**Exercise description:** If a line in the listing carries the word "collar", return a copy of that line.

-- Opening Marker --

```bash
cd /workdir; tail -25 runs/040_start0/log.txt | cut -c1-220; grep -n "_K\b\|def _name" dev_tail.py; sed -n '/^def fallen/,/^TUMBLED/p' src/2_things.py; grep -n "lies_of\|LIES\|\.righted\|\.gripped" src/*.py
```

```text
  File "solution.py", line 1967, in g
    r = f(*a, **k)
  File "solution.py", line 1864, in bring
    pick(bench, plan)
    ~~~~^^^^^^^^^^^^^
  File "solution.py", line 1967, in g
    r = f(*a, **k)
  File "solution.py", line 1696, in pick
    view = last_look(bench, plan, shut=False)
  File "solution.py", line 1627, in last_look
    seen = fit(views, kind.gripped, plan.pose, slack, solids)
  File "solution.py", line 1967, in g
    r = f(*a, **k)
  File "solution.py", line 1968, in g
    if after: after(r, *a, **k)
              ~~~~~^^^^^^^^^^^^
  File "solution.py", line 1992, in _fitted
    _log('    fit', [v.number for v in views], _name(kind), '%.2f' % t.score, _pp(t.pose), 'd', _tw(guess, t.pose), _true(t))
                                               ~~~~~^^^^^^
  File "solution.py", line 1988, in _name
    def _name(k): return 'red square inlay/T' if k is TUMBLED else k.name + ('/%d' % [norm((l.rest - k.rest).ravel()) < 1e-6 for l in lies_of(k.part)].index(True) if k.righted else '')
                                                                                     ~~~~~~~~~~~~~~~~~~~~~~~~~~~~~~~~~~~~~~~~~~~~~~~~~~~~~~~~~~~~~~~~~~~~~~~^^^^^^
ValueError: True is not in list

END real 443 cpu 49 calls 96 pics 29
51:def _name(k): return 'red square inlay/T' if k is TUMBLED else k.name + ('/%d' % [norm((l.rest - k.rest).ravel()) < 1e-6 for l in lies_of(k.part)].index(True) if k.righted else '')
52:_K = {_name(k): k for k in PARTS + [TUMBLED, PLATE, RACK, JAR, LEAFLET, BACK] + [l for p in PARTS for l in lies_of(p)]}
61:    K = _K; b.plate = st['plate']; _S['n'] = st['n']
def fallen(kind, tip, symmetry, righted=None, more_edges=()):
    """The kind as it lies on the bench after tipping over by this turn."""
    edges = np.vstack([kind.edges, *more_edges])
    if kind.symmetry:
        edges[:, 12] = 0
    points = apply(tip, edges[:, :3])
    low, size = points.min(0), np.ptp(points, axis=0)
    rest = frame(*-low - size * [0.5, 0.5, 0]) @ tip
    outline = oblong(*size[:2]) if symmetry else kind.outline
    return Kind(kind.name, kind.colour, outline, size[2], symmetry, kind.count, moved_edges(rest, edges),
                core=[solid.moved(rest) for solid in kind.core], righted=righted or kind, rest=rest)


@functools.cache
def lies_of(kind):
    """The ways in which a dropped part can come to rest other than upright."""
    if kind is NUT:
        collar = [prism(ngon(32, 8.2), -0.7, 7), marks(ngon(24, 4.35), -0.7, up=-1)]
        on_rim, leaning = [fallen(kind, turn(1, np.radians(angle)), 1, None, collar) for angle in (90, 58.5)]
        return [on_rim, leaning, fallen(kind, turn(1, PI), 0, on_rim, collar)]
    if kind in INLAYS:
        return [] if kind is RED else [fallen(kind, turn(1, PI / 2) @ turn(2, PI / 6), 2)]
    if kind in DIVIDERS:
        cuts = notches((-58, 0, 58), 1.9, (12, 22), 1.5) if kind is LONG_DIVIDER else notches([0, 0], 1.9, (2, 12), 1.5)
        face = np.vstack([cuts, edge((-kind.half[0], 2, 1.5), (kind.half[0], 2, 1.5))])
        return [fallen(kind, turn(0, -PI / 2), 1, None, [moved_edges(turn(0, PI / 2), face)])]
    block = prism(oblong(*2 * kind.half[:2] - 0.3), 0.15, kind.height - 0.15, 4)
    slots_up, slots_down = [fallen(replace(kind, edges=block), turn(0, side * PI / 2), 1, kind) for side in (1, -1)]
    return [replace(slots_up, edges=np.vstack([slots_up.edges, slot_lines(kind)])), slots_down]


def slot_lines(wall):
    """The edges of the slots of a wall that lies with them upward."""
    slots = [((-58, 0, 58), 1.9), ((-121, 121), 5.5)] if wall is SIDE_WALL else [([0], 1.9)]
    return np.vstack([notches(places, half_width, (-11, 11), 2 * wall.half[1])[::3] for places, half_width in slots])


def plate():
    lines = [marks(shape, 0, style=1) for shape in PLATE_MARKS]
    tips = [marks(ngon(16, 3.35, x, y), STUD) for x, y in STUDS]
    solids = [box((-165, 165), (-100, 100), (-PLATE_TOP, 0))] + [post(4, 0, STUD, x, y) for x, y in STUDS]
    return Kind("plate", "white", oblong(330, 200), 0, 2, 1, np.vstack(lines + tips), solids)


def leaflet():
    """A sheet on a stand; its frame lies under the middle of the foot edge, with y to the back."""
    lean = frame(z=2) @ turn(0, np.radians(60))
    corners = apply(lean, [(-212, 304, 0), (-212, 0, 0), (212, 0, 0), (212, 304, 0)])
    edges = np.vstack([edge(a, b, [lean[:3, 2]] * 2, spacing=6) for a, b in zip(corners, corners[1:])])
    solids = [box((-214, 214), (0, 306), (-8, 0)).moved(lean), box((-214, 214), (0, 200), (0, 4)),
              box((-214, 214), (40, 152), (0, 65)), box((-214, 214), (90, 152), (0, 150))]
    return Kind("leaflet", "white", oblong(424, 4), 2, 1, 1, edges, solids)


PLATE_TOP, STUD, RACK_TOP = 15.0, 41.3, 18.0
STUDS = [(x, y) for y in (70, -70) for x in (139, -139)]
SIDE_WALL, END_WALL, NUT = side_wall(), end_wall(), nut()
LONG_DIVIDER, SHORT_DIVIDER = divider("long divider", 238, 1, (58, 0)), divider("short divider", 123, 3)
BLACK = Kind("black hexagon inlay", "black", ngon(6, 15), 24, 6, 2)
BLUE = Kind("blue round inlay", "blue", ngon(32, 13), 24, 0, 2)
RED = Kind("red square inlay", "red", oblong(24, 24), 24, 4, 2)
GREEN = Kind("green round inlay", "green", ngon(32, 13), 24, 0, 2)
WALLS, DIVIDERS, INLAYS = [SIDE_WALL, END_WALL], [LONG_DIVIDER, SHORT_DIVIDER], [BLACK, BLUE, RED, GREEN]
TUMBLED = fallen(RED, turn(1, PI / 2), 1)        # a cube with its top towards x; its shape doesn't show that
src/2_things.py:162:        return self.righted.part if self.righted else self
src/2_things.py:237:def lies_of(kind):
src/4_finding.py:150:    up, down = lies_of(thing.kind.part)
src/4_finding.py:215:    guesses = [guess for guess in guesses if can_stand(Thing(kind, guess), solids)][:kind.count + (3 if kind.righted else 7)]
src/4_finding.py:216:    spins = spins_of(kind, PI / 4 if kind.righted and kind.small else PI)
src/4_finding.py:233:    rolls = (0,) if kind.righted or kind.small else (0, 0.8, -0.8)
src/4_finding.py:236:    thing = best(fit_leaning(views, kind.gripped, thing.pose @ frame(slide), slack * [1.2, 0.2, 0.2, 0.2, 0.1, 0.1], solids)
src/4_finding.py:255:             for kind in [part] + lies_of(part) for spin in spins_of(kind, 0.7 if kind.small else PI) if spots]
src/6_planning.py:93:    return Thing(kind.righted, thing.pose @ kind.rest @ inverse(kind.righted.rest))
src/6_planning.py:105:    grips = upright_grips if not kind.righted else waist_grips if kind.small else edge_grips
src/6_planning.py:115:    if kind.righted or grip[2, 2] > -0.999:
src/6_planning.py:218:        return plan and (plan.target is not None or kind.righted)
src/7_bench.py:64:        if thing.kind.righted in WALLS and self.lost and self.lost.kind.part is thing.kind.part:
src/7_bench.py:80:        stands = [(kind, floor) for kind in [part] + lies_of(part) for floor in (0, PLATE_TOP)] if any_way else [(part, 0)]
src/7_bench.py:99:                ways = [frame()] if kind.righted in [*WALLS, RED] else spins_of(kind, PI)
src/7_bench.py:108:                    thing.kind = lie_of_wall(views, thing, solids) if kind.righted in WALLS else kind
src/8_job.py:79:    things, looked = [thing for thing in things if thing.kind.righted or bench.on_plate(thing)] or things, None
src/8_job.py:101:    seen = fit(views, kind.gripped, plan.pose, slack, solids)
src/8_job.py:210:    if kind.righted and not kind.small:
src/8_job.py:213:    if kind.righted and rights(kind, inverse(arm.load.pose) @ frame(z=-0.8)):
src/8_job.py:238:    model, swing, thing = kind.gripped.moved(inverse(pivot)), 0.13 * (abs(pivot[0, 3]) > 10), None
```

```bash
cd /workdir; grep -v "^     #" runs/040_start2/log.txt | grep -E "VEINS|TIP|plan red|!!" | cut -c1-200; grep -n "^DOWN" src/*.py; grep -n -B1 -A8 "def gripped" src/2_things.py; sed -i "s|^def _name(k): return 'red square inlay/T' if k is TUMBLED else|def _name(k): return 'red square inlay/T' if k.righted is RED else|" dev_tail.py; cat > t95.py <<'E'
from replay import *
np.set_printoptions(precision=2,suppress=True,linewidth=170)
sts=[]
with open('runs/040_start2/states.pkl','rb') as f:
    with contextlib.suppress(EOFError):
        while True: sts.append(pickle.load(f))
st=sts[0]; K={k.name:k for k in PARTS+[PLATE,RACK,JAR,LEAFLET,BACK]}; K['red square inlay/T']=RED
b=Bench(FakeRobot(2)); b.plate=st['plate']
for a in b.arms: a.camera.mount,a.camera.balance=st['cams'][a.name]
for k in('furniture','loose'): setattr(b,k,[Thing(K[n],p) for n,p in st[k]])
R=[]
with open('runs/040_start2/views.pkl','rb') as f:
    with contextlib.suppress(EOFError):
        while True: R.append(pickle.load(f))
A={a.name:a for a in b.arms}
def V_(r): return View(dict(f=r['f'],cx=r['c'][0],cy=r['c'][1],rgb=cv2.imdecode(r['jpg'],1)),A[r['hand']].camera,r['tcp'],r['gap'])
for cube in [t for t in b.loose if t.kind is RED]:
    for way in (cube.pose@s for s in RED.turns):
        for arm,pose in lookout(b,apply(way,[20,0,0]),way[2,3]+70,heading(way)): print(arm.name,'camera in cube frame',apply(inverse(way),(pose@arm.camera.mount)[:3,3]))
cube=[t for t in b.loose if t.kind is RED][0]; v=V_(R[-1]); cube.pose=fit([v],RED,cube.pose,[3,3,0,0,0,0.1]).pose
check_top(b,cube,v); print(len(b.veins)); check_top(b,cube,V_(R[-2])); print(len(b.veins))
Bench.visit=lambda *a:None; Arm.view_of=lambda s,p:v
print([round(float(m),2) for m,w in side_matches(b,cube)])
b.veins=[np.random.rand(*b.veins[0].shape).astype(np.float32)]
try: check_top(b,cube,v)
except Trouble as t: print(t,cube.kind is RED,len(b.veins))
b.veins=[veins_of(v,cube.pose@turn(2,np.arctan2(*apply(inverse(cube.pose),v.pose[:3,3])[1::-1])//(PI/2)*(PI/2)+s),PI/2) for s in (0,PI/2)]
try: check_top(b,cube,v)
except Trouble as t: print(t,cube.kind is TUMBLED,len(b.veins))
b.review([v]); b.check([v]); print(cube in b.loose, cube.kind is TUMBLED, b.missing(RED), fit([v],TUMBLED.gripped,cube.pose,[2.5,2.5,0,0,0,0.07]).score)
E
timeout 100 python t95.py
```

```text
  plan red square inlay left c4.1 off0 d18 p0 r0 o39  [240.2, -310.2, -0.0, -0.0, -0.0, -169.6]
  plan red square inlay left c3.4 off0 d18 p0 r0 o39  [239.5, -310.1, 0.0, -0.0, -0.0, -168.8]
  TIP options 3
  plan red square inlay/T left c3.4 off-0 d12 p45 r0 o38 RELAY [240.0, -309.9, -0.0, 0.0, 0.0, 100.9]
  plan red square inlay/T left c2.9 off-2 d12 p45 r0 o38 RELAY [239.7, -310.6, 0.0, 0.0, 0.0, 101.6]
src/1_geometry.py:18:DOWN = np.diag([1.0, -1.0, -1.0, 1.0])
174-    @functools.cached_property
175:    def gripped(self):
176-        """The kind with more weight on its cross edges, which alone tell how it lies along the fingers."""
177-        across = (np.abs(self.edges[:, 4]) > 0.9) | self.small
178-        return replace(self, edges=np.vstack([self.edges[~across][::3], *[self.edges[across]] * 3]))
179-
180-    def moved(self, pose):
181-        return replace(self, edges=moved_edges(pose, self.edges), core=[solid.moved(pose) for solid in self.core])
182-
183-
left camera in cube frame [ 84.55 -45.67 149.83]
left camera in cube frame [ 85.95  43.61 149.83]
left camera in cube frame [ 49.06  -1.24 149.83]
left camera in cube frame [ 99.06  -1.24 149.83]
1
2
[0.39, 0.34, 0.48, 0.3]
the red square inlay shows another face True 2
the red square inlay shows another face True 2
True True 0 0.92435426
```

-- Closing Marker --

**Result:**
        collar = [prism(ngon(32, 8.2), -0.7, 7), marks(ngon(24, 4.35), -0.7, up=-1)]
        on_rim, leaning = [fallen(kind, turn(1, np.radians(angle)), 1, None, collar) for angle in (90, 58.5)]
        return [on_rim, leaning, fallen(kind, turn(1, PI), 0, on_rim, collar)]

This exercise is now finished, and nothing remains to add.